The same principle applies to measuring the impact of experiments. Teams tend to try and set up the perfect measurement system to collect perfect data before making decisions. They try to measure too much and end up wasting time. It’s much better to start simple.
Embracing the messiness and subjectivity of product discovery by making swift decisions means getting things done fast.
A personal anecdote
To finish up this article on Continuous Discovery Habits, I want to share a personal story that exemplifies why the practice is so important.
We were not so long ago building a B2B API based on vehicle data serving many industries all over Europe. Amongst other things, our service was integrated in the purchase flow of many European car insurance companies.

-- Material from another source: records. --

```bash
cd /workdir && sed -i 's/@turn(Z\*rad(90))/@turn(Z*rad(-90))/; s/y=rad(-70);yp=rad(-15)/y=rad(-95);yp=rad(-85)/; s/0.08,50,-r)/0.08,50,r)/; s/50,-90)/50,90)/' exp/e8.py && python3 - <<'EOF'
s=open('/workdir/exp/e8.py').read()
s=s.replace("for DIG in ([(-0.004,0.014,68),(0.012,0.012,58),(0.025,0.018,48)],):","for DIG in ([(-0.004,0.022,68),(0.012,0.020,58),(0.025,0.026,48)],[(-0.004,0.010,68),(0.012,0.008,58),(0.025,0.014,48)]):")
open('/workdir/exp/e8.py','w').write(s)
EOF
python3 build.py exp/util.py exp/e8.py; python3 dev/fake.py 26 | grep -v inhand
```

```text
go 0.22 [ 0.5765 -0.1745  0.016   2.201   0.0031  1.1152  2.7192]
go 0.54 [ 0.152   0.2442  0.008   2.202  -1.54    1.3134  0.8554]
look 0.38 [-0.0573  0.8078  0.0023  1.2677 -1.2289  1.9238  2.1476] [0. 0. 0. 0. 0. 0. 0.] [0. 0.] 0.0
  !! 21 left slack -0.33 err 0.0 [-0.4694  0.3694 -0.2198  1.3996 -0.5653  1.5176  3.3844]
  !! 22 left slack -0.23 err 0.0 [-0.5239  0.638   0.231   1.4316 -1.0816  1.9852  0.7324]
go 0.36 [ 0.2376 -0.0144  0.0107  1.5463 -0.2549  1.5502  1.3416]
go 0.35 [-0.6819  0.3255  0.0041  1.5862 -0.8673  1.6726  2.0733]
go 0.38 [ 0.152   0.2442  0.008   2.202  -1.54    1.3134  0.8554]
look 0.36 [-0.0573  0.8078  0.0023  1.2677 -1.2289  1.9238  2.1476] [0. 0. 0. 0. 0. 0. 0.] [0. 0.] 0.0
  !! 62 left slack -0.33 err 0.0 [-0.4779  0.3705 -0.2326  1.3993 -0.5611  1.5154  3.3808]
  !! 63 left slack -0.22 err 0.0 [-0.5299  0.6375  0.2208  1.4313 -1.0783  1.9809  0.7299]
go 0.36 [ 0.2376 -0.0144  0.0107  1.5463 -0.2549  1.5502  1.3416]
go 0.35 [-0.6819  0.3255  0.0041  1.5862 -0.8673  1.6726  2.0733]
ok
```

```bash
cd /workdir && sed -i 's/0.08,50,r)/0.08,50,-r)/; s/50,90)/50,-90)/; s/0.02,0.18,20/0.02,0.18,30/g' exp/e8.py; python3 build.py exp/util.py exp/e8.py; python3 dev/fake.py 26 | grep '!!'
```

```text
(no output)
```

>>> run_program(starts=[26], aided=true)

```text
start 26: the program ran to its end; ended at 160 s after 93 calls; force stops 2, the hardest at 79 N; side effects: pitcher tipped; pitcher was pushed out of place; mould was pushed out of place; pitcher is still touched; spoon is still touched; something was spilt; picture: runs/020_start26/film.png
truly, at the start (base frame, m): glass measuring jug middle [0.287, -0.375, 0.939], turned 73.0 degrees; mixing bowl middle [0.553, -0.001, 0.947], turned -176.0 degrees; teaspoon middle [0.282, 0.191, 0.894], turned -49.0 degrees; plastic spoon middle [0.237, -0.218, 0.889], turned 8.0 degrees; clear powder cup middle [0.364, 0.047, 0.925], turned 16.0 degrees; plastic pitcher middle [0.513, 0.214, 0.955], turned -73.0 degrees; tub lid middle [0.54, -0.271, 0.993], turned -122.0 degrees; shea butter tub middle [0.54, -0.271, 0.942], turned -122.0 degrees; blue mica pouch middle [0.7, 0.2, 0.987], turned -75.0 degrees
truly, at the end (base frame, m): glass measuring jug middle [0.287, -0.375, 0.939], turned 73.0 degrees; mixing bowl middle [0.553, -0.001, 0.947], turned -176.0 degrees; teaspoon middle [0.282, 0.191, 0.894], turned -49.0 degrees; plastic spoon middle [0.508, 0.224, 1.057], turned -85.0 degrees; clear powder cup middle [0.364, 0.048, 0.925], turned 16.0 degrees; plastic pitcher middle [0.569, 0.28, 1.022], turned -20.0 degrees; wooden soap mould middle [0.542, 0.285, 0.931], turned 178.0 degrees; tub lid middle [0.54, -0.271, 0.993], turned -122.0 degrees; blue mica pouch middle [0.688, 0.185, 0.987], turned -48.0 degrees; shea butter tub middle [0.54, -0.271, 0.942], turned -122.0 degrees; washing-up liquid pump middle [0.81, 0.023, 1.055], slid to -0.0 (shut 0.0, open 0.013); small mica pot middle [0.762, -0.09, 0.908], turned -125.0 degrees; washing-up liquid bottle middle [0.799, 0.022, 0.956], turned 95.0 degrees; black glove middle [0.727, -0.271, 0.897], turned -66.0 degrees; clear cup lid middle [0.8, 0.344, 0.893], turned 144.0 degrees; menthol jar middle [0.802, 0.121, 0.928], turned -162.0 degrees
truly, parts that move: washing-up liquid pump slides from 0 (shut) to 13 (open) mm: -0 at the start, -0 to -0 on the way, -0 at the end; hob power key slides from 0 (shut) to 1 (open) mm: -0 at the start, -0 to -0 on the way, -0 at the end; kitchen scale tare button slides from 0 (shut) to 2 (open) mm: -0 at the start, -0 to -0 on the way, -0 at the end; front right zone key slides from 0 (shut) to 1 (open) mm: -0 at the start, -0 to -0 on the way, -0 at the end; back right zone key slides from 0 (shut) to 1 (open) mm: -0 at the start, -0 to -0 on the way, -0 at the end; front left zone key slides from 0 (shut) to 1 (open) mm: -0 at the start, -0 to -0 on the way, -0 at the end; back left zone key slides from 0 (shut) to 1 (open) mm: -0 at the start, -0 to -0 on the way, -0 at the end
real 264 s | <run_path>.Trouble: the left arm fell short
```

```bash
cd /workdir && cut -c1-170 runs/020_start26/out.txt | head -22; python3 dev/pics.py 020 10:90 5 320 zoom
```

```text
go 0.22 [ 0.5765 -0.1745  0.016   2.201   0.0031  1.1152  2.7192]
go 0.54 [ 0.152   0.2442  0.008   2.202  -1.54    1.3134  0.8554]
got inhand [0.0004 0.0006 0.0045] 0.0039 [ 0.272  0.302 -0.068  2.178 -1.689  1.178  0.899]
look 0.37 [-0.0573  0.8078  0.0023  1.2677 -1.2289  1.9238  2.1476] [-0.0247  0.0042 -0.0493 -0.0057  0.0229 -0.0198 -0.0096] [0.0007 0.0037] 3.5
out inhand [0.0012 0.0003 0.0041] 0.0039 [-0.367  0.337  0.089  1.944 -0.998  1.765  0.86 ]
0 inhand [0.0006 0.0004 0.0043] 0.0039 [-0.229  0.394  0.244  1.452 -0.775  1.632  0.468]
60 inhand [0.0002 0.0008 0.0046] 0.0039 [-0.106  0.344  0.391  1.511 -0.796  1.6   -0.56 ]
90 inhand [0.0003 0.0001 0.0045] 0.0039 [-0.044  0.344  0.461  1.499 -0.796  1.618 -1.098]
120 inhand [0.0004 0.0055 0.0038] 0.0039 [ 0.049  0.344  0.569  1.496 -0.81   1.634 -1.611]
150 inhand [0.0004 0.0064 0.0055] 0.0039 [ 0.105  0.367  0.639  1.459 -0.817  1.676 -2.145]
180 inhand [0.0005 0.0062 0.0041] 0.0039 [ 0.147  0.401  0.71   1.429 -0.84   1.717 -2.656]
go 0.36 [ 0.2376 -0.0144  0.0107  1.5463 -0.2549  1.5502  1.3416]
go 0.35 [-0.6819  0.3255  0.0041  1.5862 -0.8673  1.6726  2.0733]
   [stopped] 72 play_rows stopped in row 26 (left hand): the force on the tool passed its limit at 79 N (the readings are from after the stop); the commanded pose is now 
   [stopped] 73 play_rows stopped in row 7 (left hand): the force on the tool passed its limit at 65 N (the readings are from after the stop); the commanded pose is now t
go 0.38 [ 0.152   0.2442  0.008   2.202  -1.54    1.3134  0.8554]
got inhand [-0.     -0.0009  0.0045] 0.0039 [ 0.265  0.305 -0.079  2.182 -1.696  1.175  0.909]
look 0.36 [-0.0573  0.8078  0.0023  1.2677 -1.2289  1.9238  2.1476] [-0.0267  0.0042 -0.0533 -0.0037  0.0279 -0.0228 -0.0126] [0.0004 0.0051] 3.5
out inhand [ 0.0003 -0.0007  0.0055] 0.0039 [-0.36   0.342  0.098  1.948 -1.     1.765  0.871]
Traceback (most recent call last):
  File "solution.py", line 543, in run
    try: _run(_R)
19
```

We were – and the team still is – very successful. We worked closely with our great sales team to provide the features they needed to unlock specific market segments. I had regular touchpoints with customers (not as often as I should have) and the main feedback we got directly or through the sales team was the need to increase service quality. So, we did that and everything was fine.
Only after moving to Spain and attempting to buy insurance online for my car did I realize what a big opportunity we had missed because we didn’t talk to the end users, because we didn’t implement continuous discovery habits. The buying experience was horrible. I had to enter all my personal data online and the vehicle data came from our service. In the end I had to call the insurance and over the phone give all my data again, verbally.
This happened for EVERY SINGLE insurance I tested to compare the rates. The quality of the data coming from our API was the least of my problems. There were so many other opportunities to improve the experience.
If we would have interviewed a Spanish end user of our service just once, we would have realized this immediately.